Буссе нанес распоряжения фельдмаршала на оперативную карту.

10

После артиллерийского удара на позиции гитлеровцев совершили налет бомбардировщики, а потом, поливая пехоту огнем из пулеметов, прошли на бреющем ИЛы, атаковав танки и бронетранспортеры. Раскачиваясь на ветру, в небе росли столбы дыма и превращались в спутницу всех сражений — багрово-черную тучу. Этот внезапный и сильный удар вызвал в стане врага растерянность. Наступающие войска продвинулись еще на пятьсот метров. Казалось, стойкость врага сломлена, он не сможет устоять на поле боя. Ватутин немедленно частью сил 5-го гвардейского корпуса поддержал наступательный порыв стрелковых дивизий. Танкисты генерала Кравченко пошли в атаку дружно и смело. Но тут по звукам боя Ватутин понял: противник в глубине обороны оказывает все возрастающее сопротивление.
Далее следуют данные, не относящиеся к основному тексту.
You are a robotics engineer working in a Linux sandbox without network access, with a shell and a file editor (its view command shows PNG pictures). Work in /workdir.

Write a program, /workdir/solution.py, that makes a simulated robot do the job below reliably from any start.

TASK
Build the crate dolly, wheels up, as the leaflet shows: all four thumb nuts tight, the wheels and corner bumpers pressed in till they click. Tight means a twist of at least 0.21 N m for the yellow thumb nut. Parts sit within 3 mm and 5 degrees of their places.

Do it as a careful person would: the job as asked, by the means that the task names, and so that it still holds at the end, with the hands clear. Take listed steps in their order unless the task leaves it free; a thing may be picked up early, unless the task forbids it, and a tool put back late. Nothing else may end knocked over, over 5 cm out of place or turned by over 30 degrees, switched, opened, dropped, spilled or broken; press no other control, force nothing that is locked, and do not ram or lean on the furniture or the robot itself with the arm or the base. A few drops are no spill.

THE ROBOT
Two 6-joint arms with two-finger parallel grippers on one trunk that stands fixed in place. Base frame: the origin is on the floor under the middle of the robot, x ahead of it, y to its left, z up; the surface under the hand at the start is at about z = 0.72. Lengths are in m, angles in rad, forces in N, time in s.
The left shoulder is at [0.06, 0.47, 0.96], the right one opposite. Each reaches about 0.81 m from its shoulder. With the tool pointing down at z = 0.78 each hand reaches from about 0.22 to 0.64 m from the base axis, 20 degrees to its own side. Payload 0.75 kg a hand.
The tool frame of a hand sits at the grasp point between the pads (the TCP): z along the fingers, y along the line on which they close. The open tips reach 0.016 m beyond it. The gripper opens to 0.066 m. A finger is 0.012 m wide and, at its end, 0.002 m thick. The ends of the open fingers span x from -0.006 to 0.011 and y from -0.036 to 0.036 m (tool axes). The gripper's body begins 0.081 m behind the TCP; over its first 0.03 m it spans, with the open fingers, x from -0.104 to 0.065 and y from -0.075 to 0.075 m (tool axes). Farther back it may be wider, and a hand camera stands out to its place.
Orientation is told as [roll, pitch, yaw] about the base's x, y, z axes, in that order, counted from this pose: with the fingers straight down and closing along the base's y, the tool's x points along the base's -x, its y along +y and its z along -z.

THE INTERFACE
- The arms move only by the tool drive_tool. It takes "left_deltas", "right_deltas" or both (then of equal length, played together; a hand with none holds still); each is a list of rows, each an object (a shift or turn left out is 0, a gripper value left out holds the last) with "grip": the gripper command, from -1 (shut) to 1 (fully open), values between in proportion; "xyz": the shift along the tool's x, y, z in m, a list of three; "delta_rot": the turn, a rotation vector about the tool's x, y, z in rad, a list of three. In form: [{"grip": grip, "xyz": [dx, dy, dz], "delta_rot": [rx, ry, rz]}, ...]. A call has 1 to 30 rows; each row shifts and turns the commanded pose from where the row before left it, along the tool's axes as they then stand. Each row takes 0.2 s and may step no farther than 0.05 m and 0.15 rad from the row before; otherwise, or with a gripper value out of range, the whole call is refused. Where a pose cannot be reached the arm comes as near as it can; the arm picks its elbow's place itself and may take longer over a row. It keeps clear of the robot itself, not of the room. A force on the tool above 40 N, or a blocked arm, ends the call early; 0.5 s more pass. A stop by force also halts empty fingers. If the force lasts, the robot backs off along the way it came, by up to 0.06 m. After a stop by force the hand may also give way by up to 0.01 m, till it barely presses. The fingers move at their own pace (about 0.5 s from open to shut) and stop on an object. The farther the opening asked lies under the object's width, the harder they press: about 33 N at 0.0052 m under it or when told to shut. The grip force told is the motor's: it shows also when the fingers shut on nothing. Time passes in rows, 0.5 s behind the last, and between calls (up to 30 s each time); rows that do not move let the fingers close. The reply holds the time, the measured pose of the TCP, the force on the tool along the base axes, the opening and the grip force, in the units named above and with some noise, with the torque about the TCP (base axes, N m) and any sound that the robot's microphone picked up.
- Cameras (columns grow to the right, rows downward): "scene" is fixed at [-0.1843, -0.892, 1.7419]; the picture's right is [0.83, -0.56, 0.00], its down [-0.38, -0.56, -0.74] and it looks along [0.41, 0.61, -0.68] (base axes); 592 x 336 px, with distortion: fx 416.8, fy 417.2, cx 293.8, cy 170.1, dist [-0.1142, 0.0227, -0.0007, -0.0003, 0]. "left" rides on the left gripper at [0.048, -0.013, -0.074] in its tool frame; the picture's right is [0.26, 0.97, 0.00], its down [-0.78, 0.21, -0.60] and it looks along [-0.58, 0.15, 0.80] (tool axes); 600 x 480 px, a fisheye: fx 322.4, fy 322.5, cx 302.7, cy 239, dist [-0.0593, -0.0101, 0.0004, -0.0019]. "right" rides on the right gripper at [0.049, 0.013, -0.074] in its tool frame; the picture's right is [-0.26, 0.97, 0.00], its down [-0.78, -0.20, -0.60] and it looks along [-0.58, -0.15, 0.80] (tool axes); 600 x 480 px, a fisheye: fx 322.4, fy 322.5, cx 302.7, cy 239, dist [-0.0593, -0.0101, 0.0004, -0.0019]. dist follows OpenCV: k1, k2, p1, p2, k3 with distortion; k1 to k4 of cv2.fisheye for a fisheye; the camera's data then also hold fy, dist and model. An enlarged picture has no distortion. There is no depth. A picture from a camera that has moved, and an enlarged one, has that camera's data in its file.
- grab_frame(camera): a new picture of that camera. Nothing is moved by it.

В бою время летит быстро. День промелькнул в ожесточенном сражении, и ночью Лютежский плацдарм стал похожим на огнедышащий вулкан. С рассветом Ватутин ввел в бой чехословацкую бригаду Людвика Свободы.

Чехи поднялись в атаку с боевым кличем:

— За Киев — как за Прагу!

Их поддержали танкисты Кравченко. Упорный бой загремел с новым ожесточением. Наступил полдень. Ватутин с тяжелым чувством посматривал на мутное небо. С Днепра наплывали густые тучи. Они низко шли над землей. Накрапывал дождь. От авиаторов уже нельзя было ждать поддержки.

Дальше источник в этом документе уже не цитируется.